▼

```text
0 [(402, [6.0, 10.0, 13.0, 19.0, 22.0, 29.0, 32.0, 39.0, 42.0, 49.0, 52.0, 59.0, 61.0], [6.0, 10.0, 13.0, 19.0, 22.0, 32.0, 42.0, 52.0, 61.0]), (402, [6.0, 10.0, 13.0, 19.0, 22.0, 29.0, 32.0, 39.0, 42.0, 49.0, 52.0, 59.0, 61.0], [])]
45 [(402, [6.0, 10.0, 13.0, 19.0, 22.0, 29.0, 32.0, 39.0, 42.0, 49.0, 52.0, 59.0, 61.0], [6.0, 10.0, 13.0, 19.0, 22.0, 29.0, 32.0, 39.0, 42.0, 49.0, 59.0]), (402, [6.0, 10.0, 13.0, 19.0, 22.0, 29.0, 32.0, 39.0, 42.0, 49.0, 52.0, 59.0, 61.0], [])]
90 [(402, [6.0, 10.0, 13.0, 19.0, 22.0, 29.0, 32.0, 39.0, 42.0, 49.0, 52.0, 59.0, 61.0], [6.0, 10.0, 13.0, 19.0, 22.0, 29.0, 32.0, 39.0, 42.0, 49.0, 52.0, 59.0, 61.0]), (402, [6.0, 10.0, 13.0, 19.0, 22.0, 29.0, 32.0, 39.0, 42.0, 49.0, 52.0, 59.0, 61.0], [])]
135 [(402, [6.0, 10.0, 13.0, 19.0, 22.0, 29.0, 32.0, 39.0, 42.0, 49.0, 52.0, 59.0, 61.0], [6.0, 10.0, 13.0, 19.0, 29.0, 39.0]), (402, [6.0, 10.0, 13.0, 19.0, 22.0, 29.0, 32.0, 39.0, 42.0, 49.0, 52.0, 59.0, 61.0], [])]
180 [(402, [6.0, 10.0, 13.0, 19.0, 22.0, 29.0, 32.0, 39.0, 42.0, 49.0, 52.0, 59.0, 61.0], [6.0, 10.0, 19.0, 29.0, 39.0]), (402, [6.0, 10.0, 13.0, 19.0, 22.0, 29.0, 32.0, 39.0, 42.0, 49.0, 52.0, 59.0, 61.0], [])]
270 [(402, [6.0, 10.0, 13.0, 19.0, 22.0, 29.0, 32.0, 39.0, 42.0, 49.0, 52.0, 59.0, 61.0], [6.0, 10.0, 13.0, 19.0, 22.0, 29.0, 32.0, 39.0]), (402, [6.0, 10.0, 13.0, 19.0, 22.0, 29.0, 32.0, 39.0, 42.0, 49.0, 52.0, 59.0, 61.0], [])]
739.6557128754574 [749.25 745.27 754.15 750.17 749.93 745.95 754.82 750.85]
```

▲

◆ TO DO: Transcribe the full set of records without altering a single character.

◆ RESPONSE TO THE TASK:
```text
0 [(402, [6.0, 10.0, 13.0, 19.0, 22.0, 29.0, 32.0, 39.0, 42.0, 49.0, 52.0, 59.0, 61.0], [6.0, 10.0, 13.0, 19.0, 22.0, 32.0, 42.0, 52.0, 61.0]), (402, [6.0, 10.0, 13.0, 19.0, 22.0, 29.0, 32.0, 39.0, 42.0, 49.0, 52.0, 59.0, 61.0], [])]
45 [(402, [6.0, 10.0, 13.0, 19.0, 22.0, 29.0, 32.0, 39.0, 42.0, 49.0, 52.0, 59.0, 61.0], [6.0, 10.0, 13.0, 19.0, 22.0, 29.0, 32.0, 39.0, 42.0, 49.0, 59.0]), (402, [6.0, 10.0, 13.0, 19.0, 22.0, 29.0, 32.0, 39.0, 42.0, 49.0, 52.0, 59.0, 61.0], [])]
90 [(402, [6.0, 10.0, 13.0, 19.0, 22.0, 29.0, 32.0, 39.0, 42.0, 49.0, 52.0, 59.0, 61.0], [6.0, 10.0, 13.0, 19.0, 22.0, 29.0, 32.0, 39.0, 42.0, 49.0, 52.0, 59.0, 61.0]), (402, [6.0, 10.0, 13.0, 19.0, 22.0, 29.0, 32.0, 39.0, 42.0, 49.0, 52.0, 59.0, 61.0], [])]
135 [(402, [6.0, 10.0, 13.0, 19.0, 22.0, 29.0, 32.0, 39.0, 42.0, 49.0, 52.0, 59.0, 61.0], [6.0, 10.0, 13.0, 19.0, 29.0, 39.0]), (402, [6.0, 10.0, 13.0, 19.0, 22.0, 29.0, 32.0, 39.0, 42.0, 49.0, 52.0, 59.0, 61.0], [])]
180 [(402, [6.0, 10.0, 13.0, 19.0, 22.0, 29.0, 32.0, 39.0, 42.0, 49.0, 52.0, 59.0, 61.0], [6.0, 10.0, 19.0, 29.0, 39.0]), (402, [6.0, 10.0, 13.0, 19.0, 22.0, 29.0, 32.0, 39.0, 42.0, 49.0, 52.0, 59.0, 61.0], [])]
270 [(402, [6.0, 10.0, 13.0, 19.0, 22.0, 29.0, 32.0, 39.0, 42.0, 49.0, 52.0, 59.0, 61.0], [6.0, 10.0, 13.0, 19.0, 22.0, 29.0, 32.0, 39.0]), (402, [6.0, 10.0, 13.0, 19.0, 22.0, 29.0, 32.0, 39.0, 42.0, 49.0, 52.0, 59.0, 61.0], [])]
739.6557128754574 [749.25 745.27 754.15 750.17 749.93 745.95 754.82 750.85]
```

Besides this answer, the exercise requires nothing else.